Semi-discrete Rank-2 formulation

\[\large{\frac{d {\boldsymbol X}_{v}}{dt}(t; {\boldsymbol \eta}, \mathcal{M}) = \mathbf{A}_{v}({\boldsymbol \eta}) {\boldsymbol X}_{\sigma}(t; {\boldsymbol \eta}, \mathcal{M}) + {\boldsymbol F}_{v}(t; {\boldsymbol \eta}, \mathcal{M})}\]
\[\large{\frac{d {\boldsymbol X}_{\sigma}}{dt}(t; {\boldsymbol \eta}, \mathcal{M}) = \mathbf{A}_{\sigma}({\boldsymbol \eta}) {\boldsymbol X}_{v}(t; {\boldsymbol \eta}, \mathcal{M})}\]

where \({\boldsymbol X}_{v}\) is the rank-2 state tensor for the velocity degrees of freedom, \({\boldsymbol X}_{\sigma}\) is the rank-2 state tensor for the stresses degrees of freedom, \(\mathbf{A}_{v}({\boldsymbol \eta})\) is the discrete system matrix for the velocity, \(\mathbf{A}_{\sigma}({\boldsymbol \eta})\) is the one for the stresses, and \({\boldsymbol F}_{v}(t; {\boldsymbol \eta}, \mathcal{M})\) is the rank-2 forcing tensor. Obviously, the rank-1 formulation can be easily obtained by setting \(M = 1\).

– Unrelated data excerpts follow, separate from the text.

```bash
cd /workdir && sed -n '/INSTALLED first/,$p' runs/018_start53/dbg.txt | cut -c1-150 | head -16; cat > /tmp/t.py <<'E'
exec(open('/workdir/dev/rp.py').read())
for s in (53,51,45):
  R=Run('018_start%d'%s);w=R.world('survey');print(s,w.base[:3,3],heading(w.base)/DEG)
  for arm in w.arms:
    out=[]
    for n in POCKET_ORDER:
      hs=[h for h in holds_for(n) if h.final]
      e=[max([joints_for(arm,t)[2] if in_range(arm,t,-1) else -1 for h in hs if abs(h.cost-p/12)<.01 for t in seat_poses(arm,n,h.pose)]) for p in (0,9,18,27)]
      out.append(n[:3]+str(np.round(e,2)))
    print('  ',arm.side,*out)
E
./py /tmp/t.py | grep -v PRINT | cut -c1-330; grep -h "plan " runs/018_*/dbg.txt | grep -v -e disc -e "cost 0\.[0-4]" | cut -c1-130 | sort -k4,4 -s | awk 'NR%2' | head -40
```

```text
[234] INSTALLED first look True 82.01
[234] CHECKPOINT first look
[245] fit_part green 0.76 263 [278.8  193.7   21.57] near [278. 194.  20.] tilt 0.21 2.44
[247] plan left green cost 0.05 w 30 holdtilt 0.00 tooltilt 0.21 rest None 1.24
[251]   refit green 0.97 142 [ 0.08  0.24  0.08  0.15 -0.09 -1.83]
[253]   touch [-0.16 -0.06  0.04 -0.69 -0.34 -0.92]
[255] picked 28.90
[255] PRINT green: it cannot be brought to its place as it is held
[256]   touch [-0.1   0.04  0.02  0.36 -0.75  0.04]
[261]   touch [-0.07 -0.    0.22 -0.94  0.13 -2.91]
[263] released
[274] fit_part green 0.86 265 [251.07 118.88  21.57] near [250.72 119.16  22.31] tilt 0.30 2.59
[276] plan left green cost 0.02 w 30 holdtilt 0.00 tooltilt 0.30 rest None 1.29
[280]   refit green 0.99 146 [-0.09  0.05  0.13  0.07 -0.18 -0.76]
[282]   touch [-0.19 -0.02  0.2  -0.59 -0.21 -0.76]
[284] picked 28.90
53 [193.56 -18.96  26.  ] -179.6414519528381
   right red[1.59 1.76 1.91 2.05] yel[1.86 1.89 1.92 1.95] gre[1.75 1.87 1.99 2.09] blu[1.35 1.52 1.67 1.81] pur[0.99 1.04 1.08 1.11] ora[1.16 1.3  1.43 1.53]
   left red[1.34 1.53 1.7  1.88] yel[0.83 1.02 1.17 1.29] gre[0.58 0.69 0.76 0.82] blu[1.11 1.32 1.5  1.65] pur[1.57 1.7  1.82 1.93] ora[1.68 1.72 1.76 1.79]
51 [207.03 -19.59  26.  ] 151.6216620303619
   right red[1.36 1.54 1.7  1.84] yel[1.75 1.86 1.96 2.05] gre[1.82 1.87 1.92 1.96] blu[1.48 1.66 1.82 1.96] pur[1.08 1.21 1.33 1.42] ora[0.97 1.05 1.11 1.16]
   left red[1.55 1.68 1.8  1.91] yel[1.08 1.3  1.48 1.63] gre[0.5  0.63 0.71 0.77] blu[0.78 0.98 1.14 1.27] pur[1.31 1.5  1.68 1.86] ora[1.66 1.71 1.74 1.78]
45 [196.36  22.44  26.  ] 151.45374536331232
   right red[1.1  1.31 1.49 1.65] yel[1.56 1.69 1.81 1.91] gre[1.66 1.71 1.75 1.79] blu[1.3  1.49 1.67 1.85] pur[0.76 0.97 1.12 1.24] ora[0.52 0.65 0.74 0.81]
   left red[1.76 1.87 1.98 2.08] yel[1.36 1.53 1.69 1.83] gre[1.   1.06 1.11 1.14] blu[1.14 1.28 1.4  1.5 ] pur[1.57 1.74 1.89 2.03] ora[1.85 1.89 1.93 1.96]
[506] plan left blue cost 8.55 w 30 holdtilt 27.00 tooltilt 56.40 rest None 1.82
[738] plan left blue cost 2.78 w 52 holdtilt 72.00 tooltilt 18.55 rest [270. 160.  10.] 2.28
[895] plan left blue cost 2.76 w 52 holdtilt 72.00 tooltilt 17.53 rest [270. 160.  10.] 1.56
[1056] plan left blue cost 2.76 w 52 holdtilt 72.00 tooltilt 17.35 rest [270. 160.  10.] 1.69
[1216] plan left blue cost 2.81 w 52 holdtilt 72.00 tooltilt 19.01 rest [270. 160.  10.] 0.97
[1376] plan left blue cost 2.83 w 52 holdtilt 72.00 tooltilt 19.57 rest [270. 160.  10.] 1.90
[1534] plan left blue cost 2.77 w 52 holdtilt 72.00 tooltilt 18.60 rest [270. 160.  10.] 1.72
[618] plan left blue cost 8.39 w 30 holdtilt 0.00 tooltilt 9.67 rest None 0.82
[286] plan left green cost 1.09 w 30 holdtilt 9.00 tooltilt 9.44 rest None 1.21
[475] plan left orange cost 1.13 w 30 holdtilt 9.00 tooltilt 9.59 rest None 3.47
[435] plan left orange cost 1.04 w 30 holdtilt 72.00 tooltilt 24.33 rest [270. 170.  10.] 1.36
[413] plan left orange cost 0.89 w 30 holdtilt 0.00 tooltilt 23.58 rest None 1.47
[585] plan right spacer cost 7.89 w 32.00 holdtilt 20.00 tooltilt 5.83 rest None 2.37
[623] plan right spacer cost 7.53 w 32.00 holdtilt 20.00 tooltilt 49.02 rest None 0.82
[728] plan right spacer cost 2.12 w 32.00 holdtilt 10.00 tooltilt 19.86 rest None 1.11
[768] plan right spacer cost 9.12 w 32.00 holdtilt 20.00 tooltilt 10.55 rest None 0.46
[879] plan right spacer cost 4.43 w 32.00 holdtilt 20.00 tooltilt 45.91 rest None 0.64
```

The formulation above has the advantage that it allows us to simulate \(M\) trajectories simultaneously. This now requires a sparse-matrix matrix (spmm) kernel which has a slightly higher higher arithmetic intensity than just spmv, so it has an advantage from a computational standpoint.

Time integration

For time integration, we use a leapfrog integrator, where the velocity field is updated first, followed by the stress update. This is a commonly used scheme for classical mechanics because it is time-reversible and symplectic. The initial conditions consist of zero velocity and stresses.